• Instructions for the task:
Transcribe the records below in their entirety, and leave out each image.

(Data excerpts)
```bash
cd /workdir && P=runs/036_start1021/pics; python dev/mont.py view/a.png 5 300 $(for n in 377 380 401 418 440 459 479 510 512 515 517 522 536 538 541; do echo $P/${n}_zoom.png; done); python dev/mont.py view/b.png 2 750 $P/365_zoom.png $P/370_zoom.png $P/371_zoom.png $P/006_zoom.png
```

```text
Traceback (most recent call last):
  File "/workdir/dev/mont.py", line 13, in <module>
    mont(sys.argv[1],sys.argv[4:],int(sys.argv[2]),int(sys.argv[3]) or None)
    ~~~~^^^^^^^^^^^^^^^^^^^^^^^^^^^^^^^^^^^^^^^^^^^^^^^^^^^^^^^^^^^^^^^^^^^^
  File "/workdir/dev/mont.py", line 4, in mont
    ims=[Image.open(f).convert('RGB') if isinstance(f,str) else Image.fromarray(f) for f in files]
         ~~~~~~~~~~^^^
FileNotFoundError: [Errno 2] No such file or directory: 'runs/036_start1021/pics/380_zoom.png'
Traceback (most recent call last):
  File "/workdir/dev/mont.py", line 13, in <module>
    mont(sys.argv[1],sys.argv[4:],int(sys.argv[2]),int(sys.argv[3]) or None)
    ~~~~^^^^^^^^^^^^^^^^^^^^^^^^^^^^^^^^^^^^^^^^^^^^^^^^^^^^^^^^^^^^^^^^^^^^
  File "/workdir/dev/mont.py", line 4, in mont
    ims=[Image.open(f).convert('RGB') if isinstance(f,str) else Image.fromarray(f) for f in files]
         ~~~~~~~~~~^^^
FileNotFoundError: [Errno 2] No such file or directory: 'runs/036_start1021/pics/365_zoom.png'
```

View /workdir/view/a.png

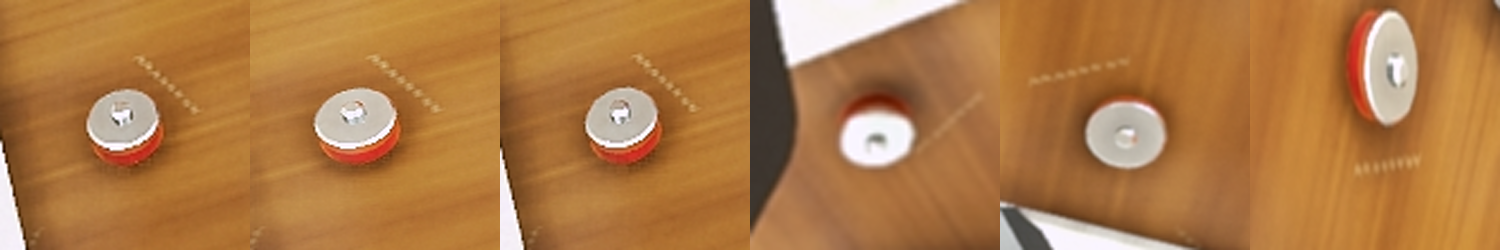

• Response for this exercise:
```bash
cd /workdir && P=runs/036_start1021/pics; python dev/mont.py view/a.png 5 300 $(for n in 377 380 401 418 440 459 479 510 512 515 517 522 536 538 541; do echo $P/${n}_zoom.png; done); python dev/mont.py view/b.png 2 750 $P/365_zoom.png $P/370_zoom.png $P/371_zoom.png $P/006_zoom.png
```

```text
Traceback (most recent call last):
  File "/workdir/dev/mont.py", line 13, in <module>
    mont(sys.argv[1],sys.argv[4:],int(sys.argv[2]),int(sys.argv[3]) or None)
    ~~~~^^^^^^^^^^^^^^^^^^^^^^^^^^^^^^^^^^^^^^^^^^^^^^^^^^^^^^^^^^^^^^^^^^^^
  File "/workdir/dev/mont.py", line 4, in mont
    ims=[Image.open(f).convert('RGB') if isinstance(f,str) else Image.fromarray(f) for f in files]
         ~~~~~~~~~~^^^
FileNotFoundError: [Errno 2] No such file or directory: 'runs/036_start1021/pics/380_zoom.png'
Traceback (most recent call last):
  File "/workdir/dev/mont.py", line 13, in <module>
    mont(sys.argv[1],sys.argv[4:],int(sys.argv[2]),int(sys.argv[3]) or None)
    ~~~~^^^^^^^^^^^^^^^^^^^^^^^^^^^^^^^^^^^^^^^^^^^^^^^^^^^^^^^^^^^^^^^^^^^^
  File "/workdir/dev/mont.py", line 4, in mont
    ims=[Image.open(f).convert('RGB') if isinstance(f,str) else Image.fromarray(f) for f in files]
         ~~~~~~~~~~^^^
FileNotFoundError: [Errno 2] No such file or directory: 'runs/036_start1021/pics/365_zoom.png'
```

View /workdir/view/a.png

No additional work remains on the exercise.